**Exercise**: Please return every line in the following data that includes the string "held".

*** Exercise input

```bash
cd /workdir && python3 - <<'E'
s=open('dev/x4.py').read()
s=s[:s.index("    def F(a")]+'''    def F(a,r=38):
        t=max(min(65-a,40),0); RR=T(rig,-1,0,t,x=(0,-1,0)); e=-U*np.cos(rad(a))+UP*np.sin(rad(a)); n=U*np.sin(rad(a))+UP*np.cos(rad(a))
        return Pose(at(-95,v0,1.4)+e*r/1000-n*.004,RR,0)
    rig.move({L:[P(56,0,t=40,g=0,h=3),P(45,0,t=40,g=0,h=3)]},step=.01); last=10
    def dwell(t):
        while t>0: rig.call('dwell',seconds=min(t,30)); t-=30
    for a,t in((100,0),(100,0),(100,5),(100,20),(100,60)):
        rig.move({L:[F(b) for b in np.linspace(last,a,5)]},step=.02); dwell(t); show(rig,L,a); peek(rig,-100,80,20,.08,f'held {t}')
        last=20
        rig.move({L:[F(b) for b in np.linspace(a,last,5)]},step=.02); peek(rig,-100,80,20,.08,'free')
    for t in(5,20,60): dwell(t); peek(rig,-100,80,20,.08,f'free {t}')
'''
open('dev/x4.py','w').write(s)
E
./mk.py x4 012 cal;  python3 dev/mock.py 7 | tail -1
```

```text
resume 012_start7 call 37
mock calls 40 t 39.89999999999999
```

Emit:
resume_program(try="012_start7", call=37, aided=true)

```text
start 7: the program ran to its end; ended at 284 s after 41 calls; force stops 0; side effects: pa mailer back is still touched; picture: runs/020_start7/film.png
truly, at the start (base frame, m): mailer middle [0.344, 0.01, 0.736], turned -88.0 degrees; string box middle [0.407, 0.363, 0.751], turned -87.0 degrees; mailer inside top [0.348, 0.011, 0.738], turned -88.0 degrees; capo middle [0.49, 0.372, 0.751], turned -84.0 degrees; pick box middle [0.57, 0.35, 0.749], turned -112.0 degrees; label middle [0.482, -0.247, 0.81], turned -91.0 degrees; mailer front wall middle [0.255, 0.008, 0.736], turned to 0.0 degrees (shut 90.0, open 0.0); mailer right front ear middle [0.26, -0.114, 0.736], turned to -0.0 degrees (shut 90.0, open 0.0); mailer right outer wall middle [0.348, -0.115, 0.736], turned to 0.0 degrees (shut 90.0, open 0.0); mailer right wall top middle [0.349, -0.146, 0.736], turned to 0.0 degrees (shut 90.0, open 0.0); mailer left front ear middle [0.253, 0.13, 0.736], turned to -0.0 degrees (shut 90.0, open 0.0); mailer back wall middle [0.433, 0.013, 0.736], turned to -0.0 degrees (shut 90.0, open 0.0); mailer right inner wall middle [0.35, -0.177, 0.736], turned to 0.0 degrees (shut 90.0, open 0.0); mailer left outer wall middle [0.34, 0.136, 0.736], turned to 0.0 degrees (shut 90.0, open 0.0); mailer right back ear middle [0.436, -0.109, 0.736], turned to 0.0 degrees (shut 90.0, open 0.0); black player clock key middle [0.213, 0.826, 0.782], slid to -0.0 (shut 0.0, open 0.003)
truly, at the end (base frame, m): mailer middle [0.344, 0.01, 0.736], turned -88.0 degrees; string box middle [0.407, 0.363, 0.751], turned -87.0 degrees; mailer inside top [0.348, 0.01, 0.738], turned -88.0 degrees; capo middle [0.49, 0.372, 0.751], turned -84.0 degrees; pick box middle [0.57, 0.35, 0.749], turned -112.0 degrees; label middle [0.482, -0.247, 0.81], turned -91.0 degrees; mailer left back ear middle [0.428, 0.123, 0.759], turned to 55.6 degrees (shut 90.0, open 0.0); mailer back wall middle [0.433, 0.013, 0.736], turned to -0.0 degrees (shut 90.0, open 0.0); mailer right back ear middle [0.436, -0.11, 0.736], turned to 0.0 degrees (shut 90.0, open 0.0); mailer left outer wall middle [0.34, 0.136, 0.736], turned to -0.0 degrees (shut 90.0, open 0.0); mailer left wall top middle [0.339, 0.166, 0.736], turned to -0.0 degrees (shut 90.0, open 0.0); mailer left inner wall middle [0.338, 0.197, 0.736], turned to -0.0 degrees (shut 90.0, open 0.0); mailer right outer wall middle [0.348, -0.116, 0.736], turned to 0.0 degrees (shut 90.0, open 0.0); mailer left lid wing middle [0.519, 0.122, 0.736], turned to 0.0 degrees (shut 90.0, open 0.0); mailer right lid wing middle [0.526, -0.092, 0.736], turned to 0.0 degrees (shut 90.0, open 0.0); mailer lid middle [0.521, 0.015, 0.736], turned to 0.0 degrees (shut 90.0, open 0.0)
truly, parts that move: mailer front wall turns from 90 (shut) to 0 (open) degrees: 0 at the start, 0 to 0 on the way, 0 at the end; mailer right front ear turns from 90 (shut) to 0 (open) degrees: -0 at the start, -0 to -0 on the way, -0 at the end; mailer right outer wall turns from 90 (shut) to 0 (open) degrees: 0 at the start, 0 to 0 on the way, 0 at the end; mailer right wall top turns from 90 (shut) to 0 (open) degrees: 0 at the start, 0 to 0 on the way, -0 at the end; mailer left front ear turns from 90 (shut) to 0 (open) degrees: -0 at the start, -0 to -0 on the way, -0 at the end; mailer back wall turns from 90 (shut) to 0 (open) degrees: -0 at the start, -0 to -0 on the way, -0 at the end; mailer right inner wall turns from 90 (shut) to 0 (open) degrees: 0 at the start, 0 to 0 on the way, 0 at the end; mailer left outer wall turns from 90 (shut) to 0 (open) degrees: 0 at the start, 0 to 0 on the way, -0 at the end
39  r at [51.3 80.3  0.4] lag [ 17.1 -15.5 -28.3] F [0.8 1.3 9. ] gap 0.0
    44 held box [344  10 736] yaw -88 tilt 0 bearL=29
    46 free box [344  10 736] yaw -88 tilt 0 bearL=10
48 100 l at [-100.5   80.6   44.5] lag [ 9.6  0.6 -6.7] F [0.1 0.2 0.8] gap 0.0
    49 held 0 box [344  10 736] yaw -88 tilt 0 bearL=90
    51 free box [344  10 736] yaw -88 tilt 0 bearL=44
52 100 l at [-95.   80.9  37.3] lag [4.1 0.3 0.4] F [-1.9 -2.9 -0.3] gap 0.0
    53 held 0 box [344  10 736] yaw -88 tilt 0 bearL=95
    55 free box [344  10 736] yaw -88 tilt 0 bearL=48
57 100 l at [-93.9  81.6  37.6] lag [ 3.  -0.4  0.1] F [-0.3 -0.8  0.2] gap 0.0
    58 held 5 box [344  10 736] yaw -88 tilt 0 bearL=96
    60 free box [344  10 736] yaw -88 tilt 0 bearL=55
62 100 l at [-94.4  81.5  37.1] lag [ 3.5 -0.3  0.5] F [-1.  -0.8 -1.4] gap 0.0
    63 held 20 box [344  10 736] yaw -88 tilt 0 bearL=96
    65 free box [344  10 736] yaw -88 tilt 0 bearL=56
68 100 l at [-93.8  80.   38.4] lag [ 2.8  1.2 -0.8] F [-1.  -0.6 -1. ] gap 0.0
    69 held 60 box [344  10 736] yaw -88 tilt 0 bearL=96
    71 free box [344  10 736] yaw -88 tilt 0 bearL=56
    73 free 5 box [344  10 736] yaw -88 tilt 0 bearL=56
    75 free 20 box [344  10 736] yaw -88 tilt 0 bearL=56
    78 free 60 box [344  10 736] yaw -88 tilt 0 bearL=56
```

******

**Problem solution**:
        rig.move({L:[F(b) for b in np.linspace(last,a,5)]},step=.02); dwell(t); show(rig,L,a); peek(rig,-100,80,20,.08,f'held {t}')
    44 held box [344  10 736] yaw -88 tilt 0 bearL=29
    49 held 0 box [344  10 736] yaw -88 tilt 0 bearL=90
    53 held 0 box [344  10 736] yaw -88 tilt 0 bearL=95
    58 held 5 box [344  10 736] yaw -88 tilt 0 bearL=96
    63 held 20 box [344  10 736] yaw -88 tilt 0 bearL=96
    69 held 60 box [344  10 736] yaw -88 tilt 0 bearL=96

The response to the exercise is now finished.